We were the birth place of secession, and the first town in the deep south to be occupied by Union forces. For four years, the region was the staging ground for the Union Army’s efforts to take Charleston and control the southeastern Atlantic coast.
Before the start of the Civil War, our town was the center of the secession movement led by Robert Barnwell Rhett. Rhett was a staunch supporter of slavery, and believed Southern states had the right to leave the Union to protect an institution that was at the heart of their livelihood. Ironically the town and the Sea Islands fell, just seven months after the start of the war, and were occupied until its end in April 1865.
After the Confederates were defeated at Port Royal, Robert E Lee refocused his strategy on defending interior positions and vital supply lines such as the Charleston and Savannah Railroad. Although the Confederates stopped Federal advances against the railroad at the battles of Honey Hill and Tullifinny in late 1864, they could not halt General William T Sherman.

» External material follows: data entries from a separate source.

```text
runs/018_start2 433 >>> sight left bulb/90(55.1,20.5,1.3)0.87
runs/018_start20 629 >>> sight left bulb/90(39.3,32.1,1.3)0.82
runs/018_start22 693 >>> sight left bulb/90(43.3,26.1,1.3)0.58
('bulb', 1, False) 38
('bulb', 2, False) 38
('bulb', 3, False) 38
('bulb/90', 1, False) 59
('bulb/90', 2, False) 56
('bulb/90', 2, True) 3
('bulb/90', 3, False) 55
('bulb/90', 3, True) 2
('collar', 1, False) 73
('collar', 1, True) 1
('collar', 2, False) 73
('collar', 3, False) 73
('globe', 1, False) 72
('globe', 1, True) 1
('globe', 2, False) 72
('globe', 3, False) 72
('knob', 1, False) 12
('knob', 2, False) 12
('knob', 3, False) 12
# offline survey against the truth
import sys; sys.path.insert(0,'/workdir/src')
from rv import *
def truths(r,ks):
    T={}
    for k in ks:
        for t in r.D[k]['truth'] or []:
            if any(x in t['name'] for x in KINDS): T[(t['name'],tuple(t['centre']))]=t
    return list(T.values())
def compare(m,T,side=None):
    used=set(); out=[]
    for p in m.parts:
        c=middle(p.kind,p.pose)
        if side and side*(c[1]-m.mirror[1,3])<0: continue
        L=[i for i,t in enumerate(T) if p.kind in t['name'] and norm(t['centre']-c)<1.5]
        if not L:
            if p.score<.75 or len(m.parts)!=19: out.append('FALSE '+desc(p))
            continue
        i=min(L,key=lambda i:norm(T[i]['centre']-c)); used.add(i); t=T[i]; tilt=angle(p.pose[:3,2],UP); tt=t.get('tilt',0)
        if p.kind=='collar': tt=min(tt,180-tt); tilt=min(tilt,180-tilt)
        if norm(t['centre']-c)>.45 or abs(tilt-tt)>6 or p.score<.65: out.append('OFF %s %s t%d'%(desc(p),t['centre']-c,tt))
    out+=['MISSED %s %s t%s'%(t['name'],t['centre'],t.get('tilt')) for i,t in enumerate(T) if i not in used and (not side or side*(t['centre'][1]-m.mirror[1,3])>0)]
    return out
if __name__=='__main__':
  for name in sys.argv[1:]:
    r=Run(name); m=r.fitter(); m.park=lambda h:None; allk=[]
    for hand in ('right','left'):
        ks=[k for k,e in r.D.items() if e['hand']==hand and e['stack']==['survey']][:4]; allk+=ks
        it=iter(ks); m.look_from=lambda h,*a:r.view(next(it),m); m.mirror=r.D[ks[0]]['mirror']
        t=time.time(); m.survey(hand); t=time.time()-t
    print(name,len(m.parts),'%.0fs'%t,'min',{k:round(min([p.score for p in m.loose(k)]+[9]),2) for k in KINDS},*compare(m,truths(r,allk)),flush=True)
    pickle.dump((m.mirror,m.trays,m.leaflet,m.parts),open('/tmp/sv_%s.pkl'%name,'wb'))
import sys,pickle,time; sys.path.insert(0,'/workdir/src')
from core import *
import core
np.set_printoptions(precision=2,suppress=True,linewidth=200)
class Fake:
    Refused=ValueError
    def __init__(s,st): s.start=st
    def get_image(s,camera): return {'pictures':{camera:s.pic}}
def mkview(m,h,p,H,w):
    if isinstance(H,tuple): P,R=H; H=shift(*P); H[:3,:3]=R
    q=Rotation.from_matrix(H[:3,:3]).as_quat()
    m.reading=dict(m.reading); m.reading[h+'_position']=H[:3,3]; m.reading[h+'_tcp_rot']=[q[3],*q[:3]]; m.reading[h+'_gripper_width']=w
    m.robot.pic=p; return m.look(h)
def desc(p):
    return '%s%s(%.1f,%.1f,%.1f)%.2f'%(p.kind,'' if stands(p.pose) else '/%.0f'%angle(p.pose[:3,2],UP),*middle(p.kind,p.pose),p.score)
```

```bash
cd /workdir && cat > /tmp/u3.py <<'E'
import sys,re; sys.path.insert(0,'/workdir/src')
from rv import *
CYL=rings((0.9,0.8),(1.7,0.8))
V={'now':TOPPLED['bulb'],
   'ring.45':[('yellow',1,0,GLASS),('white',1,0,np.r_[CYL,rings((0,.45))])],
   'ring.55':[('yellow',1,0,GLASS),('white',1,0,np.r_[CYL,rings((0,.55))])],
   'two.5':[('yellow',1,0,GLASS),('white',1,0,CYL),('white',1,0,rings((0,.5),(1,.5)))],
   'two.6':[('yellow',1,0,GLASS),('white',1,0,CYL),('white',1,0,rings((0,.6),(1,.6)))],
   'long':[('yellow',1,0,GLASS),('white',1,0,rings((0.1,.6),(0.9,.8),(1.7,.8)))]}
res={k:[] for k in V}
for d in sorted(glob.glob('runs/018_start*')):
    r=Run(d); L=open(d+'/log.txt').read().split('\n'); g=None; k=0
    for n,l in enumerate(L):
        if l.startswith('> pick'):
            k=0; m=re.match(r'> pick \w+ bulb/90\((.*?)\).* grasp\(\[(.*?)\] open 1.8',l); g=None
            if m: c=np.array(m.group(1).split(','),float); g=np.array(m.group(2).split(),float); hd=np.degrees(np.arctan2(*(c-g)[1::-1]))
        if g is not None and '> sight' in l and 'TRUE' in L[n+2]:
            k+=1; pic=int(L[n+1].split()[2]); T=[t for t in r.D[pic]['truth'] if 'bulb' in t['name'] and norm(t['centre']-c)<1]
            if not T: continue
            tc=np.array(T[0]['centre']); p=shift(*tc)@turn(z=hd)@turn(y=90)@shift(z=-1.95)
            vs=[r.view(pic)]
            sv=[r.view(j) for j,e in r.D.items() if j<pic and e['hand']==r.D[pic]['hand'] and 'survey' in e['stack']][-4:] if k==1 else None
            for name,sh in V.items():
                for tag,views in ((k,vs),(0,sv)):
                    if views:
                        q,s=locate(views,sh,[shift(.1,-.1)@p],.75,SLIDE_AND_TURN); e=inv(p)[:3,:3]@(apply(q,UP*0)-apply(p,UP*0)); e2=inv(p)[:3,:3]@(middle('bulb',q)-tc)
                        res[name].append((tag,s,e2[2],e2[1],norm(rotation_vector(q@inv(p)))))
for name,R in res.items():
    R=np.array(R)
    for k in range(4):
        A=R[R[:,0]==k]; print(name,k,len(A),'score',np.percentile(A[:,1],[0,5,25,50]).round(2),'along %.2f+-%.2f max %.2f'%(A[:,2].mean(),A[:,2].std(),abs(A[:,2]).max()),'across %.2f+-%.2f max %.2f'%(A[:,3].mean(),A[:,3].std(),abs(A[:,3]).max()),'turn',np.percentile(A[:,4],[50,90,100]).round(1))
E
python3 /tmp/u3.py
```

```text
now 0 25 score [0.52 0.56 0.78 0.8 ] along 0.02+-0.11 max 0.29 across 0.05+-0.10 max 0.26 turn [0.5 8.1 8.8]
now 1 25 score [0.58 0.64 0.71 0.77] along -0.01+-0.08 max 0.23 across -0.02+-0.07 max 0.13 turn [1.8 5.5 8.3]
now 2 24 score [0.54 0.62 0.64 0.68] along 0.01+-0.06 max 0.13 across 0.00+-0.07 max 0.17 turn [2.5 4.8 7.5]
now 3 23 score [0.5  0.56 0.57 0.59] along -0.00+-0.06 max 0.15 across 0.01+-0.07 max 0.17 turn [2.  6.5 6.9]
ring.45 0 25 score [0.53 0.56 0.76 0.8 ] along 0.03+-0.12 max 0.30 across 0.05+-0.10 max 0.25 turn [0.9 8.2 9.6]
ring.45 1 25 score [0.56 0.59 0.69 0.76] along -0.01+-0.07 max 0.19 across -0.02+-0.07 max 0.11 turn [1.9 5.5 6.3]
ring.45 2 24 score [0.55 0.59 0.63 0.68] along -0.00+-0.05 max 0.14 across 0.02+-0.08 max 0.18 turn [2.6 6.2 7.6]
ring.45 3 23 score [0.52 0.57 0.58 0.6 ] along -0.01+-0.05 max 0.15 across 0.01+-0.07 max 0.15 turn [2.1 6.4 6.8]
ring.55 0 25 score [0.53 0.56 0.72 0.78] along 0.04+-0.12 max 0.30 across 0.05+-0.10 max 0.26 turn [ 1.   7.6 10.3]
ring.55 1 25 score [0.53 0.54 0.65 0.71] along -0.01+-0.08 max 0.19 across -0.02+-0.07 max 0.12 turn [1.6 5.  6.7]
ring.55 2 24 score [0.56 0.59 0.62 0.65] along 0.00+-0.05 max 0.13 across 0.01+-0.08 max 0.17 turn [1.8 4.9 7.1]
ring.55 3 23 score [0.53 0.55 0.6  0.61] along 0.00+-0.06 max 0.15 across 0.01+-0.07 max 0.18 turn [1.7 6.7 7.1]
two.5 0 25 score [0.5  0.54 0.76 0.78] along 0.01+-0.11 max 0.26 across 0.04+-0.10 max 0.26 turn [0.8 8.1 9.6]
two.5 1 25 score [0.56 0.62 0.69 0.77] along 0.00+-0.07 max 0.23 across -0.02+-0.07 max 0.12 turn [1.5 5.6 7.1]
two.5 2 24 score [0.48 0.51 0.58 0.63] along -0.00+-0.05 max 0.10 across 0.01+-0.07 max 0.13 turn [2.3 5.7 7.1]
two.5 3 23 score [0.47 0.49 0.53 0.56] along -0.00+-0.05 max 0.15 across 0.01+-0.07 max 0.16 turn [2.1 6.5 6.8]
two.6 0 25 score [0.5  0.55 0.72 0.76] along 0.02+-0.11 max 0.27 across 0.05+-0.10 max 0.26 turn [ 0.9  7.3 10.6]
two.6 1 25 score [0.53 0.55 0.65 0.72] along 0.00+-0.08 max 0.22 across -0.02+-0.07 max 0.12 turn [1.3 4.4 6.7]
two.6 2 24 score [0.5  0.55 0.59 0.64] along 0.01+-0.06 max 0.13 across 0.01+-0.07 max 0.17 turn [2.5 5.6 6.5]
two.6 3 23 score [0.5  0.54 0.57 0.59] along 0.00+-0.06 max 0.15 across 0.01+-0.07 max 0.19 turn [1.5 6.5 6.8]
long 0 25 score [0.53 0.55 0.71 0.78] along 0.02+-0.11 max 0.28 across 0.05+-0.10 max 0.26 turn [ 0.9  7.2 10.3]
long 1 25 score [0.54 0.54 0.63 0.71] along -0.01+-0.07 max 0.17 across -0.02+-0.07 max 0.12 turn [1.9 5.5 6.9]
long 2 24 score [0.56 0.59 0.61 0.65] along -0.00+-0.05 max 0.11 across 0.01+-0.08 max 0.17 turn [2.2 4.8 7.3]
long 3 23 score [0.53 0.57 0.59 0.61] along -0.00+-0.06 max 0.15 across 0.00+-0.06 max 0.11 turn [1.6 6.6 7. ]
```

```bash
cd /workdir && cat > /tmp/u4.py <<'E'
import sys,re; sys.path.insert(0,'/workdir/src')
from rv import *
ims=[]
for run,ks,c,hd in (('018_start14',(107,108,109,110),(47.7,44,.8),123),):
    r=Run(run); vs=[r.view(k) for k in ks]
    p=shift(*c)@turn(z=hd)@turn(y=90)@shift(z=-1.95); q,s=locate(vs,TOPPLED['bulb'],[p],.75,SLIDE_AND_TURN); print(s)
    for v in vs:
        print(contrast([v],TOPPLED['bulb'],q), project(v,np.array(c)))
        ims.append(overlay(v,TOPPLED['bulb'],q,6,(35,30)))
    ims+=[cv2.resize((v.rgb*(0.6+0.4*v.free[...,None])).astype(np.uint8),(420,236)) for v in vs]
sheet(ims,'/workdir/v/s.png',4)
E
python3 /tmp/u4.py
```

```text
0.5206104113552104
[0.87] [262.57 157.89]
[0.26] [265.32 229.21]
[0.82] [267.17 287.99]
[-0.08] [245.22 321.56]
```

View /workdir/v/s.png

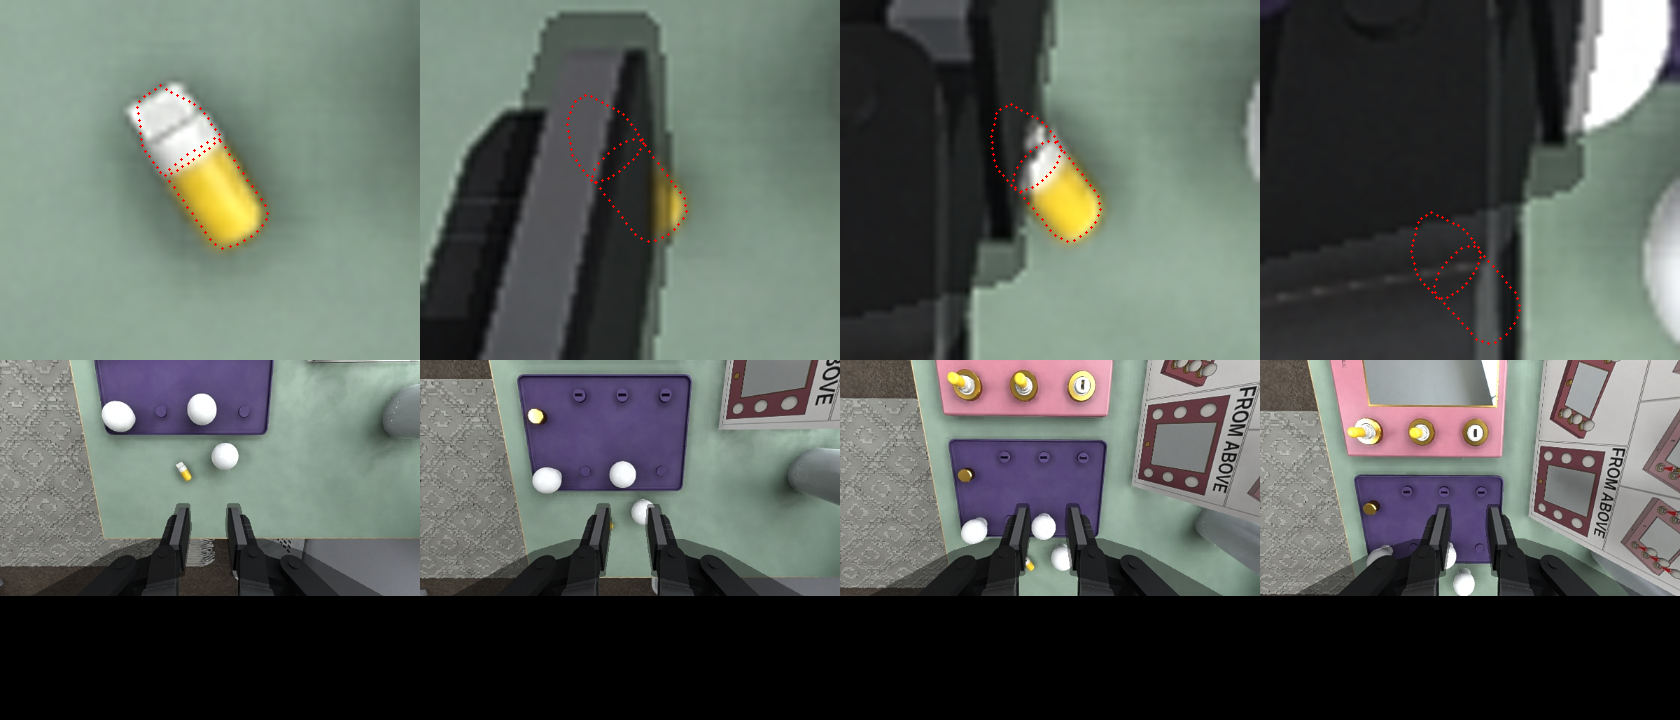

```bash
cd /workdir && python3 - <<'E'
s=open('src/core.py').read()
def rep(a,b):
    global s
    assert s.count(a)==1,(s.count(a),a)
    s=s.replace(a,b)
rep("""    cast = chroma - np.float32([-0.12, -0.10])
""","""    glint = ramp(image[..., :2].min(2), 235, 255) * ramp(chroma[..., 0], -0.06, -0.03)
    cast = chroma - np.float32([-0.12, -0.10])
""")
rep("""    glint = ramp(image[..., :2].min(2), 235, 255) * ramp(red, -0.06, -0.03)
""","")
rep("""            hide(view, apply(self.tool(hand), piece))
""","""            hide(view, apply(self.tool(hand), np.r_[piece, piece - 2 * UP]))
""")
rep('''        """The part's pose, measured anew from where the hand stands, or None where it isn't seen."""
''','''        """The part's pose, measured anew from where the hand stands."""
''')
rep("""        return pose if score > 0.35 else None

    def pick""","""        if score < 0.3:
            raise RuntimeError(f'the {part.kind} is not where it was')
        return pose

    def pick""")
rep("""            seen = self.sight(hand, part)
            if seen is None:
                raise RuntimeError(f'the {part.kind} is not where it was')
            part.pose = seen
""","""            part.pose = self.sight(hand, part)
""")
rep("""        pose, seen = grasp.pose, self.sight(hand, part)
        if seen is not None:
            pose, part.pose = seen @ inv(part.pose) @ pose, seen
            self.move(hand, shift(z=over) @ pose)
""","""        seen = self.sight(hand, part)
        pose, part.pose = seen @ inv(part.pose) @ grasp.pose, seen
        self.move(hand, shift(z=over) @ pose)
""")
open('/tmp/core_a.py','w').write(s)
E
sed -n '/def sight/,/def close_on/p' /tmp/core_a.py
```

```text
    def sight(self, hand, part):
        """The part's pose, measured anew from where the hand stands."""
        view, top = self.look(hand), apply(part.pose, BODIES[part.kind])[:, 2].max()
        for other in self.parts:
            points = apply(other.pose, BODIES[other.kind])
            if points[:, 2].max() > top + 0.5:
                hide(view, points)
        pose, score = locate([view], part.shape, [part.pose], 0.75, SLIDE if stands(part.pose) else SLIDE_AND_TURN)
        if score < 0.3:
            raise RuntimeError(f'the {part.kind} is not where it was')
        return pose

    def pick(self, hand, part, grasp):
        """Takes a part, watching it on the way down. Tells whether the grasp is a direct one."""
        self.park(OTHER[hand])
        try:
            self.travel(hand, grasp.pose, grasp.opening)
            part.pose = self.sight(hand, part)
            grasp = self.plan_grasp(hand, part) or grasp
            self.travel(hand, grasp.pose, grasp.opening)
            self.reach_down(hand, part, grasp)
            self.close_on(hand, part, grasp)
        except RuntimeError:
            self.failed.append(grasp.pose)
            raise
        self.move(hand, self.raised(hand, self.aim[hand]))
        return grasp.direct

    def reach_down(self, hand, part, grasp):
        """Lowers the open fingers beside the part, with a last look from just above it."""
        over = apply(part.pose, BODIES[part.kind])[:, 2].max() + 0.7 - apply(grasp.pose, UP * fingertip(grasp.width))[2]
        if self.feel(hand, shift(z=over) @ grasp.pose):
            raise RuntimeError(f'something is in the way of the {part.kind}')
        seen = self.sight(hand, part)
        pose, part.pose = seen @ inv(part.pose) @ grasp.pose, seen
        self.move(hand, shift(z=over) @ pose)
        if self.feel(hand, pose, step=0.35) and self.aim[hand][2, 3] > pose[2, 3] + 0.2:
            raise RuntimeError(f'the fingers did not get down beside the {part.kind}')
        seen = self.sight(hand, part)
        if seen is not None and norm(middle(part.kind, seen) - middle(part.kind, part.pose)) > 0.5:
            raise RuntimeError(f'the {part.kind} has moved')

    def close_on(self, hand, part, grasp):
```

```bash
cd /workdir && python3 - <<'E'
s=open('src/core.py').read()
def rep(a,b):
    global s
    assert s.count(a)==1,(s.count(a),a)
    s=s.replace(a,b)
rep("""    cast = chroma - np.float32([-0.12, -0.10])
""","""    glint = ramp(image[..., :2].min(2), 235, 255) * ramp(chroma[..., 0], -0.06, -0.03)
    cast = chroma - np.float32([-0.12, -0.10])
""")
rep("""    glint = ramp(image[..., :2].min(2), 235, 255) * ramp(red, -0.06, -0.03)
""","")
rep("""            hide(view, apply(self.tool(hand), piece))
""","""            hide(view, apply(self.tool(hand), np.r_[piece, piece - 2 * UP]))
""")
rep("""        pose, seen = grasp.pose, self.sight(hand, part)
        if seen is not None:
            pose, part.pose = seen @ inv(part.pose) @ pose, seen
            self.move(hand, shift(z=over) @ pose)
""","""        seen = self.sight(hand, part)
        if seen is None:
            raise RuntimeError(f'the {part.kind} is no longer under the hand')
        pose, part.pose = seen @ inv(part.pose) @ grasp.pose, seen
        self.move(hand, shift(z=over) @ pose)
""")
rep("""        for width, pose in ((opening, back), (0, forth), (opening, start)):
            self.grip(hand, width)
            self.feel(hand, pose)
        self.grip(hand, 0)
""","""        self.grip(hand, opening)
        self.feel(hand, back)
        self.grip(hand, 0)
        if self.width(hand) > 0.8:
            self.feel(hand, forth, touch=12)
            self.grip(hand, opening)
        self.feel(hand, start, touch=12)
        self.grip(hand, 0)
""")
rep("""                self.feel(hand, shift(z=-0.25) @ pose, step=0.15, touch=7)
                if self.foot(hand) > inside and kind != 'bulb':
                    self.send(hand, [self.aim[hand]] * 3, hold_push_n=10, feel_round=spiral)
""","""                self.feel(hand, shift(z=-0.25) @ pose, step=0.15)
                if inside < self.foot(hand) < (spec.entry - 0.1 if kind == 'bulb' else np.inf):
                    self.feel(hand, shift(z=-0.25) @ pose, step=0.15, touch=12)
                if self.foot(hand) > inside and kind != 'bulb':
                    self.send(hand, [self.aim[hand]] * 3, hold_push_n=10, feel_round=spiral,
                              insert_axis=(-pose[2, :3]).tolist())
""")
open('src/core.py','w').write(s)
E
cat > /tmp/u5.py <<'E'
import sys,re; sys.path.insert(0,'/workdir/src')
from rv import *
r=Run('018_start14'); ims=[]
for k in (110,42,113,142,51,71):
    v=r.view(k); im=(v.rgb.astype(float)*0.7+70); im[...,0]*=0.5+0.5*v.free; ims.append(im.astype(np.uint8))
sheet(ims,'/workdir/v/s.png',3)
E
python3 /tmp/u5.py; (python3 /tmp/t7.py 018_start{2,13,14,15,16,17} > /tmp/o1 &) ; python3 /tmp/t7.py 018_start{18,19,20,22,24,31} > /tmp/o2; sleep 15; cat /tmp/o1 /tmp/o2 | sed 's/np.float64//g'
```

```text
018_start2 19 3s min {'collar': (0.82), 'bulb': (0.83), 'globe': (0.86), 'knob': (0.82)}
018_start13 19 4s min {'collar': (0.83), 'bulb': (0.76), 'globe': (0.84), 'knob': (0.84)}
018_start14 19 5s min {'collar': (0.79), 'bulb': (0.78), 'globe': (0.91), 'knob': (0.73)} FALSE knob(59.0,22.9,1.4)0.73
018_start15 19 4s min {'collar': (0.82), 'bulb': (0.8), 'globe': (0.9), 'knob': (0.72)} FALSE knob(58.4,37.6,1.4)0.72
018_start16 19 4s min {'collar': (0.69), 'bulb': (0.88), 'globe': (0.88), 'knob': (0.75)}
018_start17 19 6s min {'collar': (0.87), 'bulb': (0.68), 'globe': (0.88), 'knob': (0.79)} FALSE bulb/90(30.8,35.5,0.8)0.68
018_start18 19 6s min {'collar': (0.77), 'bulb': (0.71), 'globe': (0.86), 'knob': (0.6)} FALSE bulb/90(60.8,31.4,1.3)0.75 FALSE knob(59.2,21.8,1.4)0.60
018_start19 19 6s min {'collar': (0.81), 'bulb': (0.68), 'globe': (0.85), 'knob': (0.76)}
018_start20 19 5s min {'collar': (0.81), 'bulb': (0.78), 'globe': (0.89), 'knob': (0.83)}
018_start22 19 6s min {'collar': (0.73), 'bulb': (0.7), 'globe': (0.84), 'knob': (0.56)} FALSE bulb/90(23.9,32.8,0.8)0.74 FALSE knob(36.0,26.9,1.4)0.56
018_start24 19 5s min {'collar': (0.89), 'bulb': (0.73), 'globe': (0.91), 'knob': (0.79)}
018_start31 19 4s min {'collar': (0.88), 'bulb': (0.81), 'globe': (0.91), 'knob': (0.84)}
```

During our occupation the Union Army turned the town’s grand homes into administration offices and hospitals. Hilton Head Island became the headquarters for the U.S. Army’s Department of the South, and the chief operational port for the South Atlantic Blockading Squadron.
Our wealthy families abandoned their homes and plantations in the days leading up to the Battle of Port Royal. Thousands of enslaved people fled to the Union lines as contrabands, and were among the first people freed under the Emancipation Proclamation. By the end of the war, the society and economy of the County were completely transformed.